Лучшая подруга Фаины Раневской. В старом и новом театре - стр. 21
В первый год моей ученической жизни, следуя совету Веры Федоровны, я занималась у Ю. Э. Озаровского в драматической школе Поллак. Годы моего пребывания в школе Поллак, а также последующие учебные годы в императорском училище при Александрийском театре были согреты общением с Верой Федоровной и возможностью посещать все спектакли с ее участием. Как ученица частной школы я не имела права бесплатно посещать Александринский театр, и весь год моего пребывания в школе Поллак пользовалась контрамарками, которые мне давала Вера Федоровна.

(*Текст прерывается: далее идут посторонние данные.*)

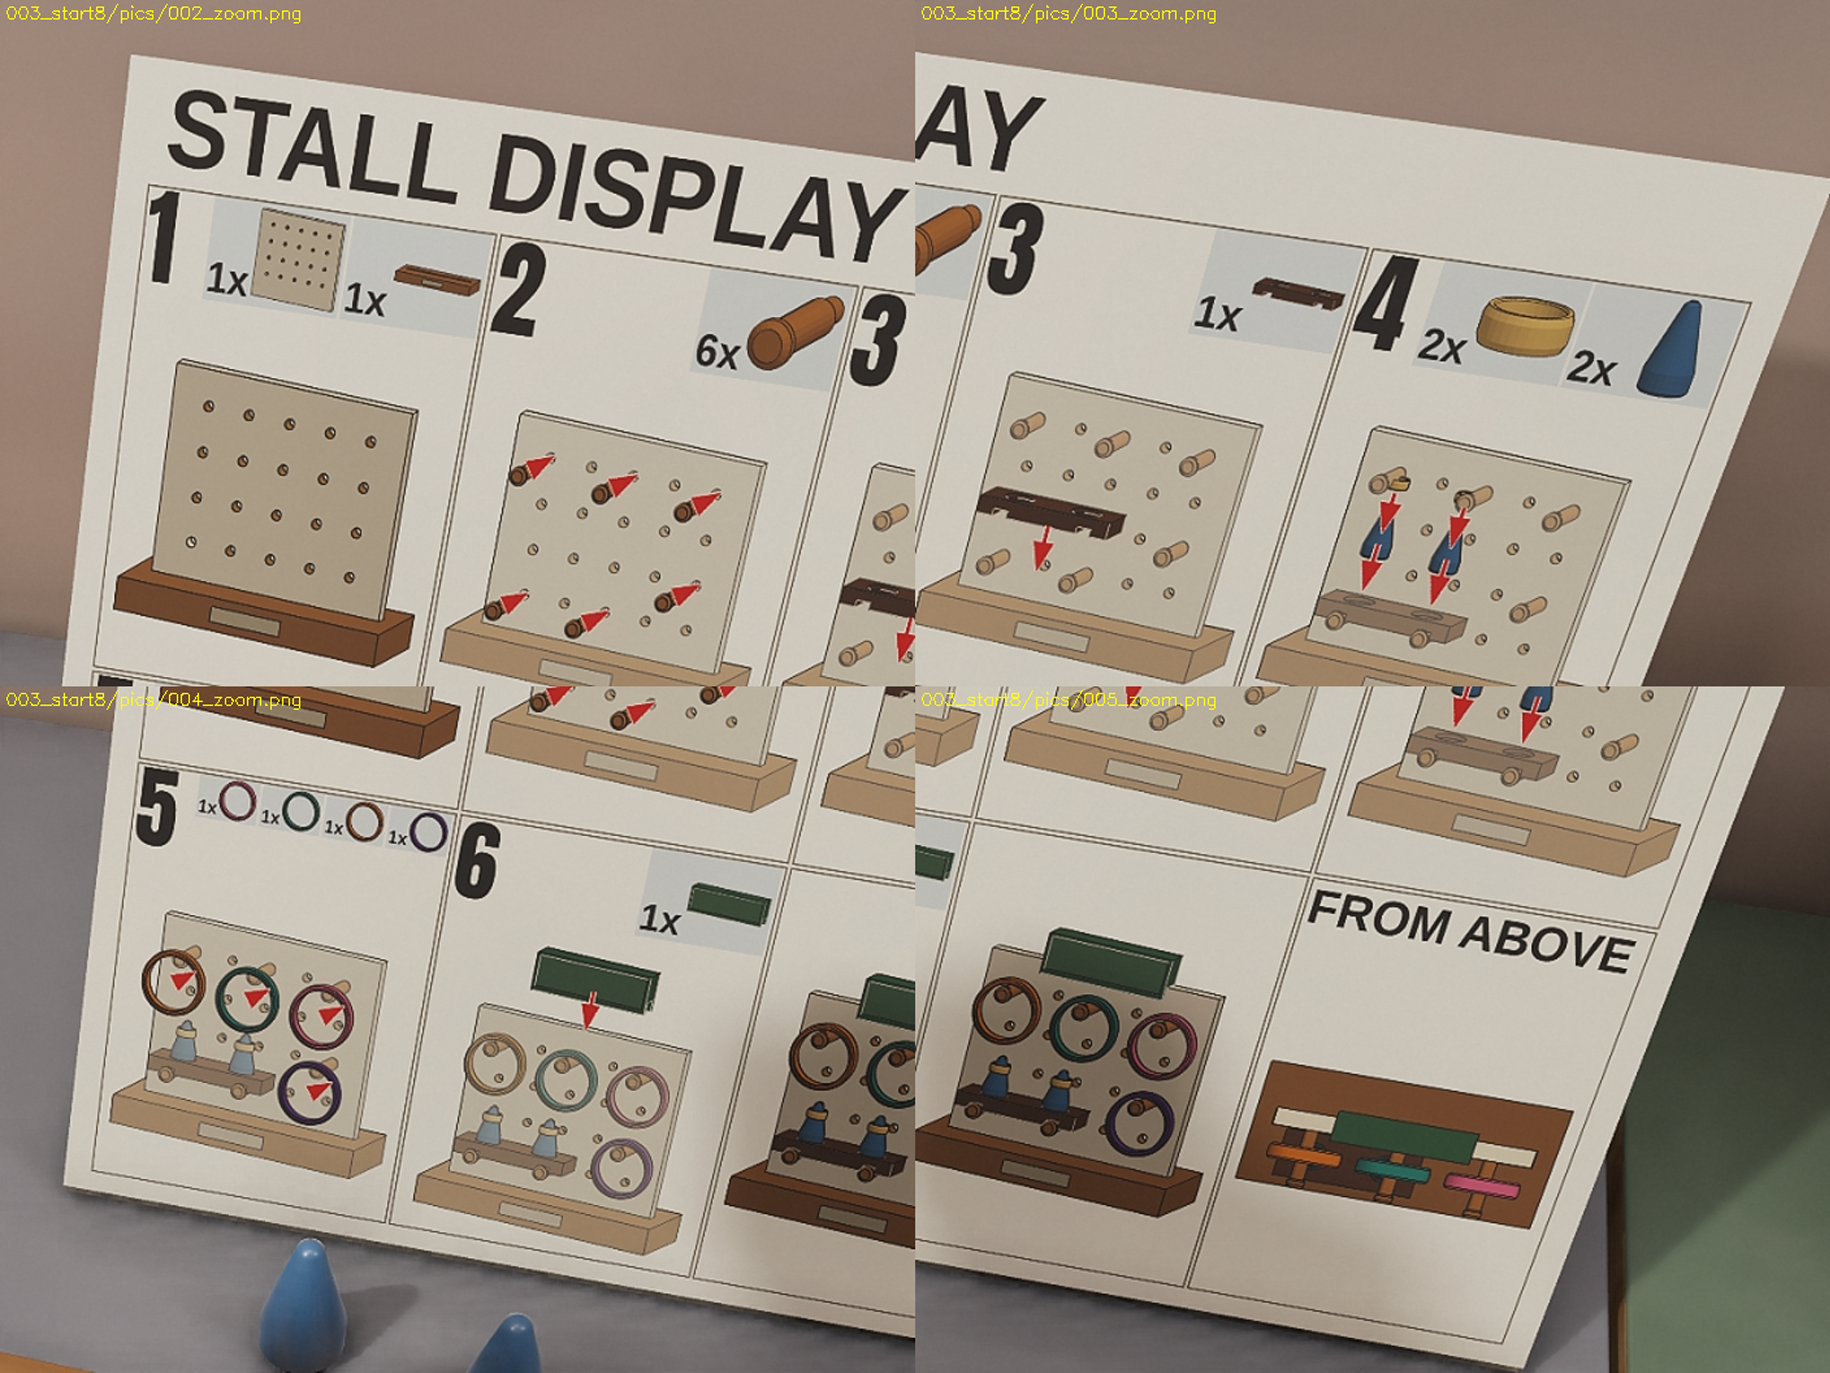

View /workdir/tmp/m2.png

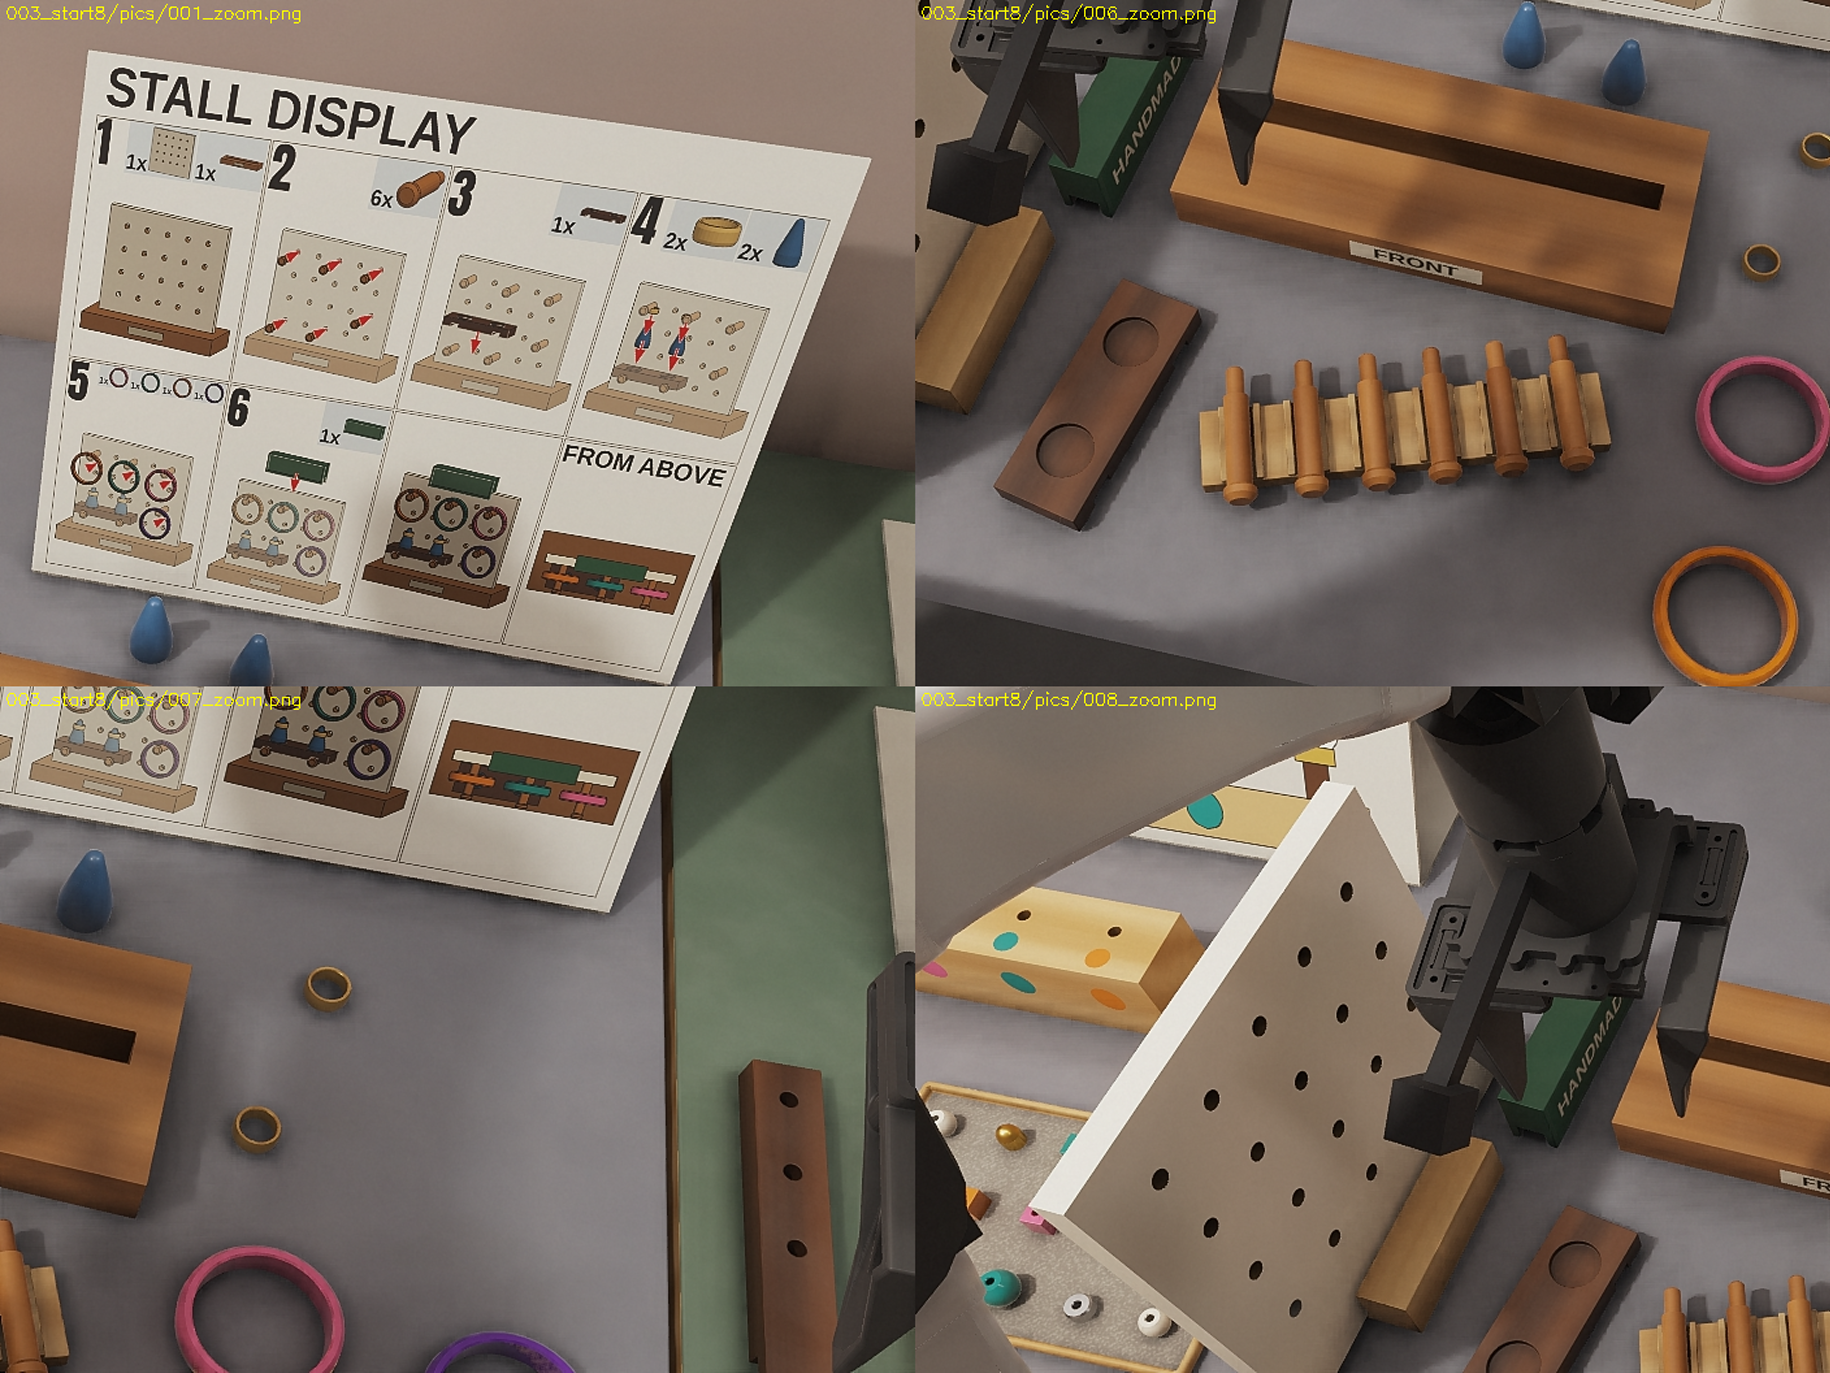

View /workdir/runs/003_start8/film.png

Обычно я ей писала городское письмо, прося дать мне возможность посмотреть ту или другую пьесу с ее участием. Она тотчас же отзывалась, назначала мне час, когда к ней можно прийти, и принимала ласково и просто, чему я немало удивлялась, считая всех артистов, а ее особенно, высшими, недосягаемыми существами. Из-за этого, очевидно, и из застенчивости, провинциальной дикости я старалась сократить и ограничить свой визит деловой стороной, просила у нее записочку к полицмейстеру Александрийского театра и уходила, сожалея, что не могу преодолеть свою робость и использовать драгоценные минуты общения с Верой Федоровной.
Но иногда она удерживала меня расспросами о занятиях, о моей жизни… И я была счастлива и благодарна ей за немногие минуты, которые она мне дарила, и уходила от нее, полная восторга и обожания. Ни одна актриса, ни тогда, ни потом, не захватывала меня своей игрой так, как Комиссаржевская. Она умела коснуться самых глубин души и вызвать к жизни неосознанные, но живые и тонкие чувства.
Хочется вспомнить и снова пережить те чудесные минуты, которыми она наполняла мою жизнь. В моей памяти возникает целый ряд образов. Вот Клерхен из пьесы «Гибель Содома» Г. Зудермана. Роль маленькая, но Комиссаржевская из нее создавала целую симфонию чувств. Клерхен – почти девочка, простенькая мещаночка, веселая, не тронутая жизнью. Она счастлива, беспечна – такой она появляется на сцене в диалоге с Крамером: болтает с ним, смеется и с аппетитом уписывает жаркое. Не замечая, что Крамер влюблен в нее, она просто, по-дружески беседует с ним. Сколько юмора, сколько бодрых интонаций, как весел ее смех, не громкий, но насыщенный радостью жизни. Но вот она вкусно поела, тарелка пуста, и Клерхен уносит ее в кухню.
Вернувшись, она видит Вилли… Опять радость – Вилли кумир, человек, воспитавший ее, хоть и не родной, но брат… Нет, не брат, а бог, совершенство. Она доверчиво бросается к нему и усаживается на ручку кресла, где он отдыхает. Вилли смотрит на нее, как на девочку, говорит с ней, как с маленькой, но это не обижает Клерхен – она счастлива, он называет ее сестренкой, вызывает ее на откровенность: «Что, если бы кто-нибудь признался ей в любви, ну, Крамер, например, что бы она ответила?» Она отвечает, что ее сердце спокойно, ей весело, хорошо живется, и ей никто не нужен. «Ну, а если бы я тебе сказал: Клерхен, я люблю тебя, что бы ты ответила?»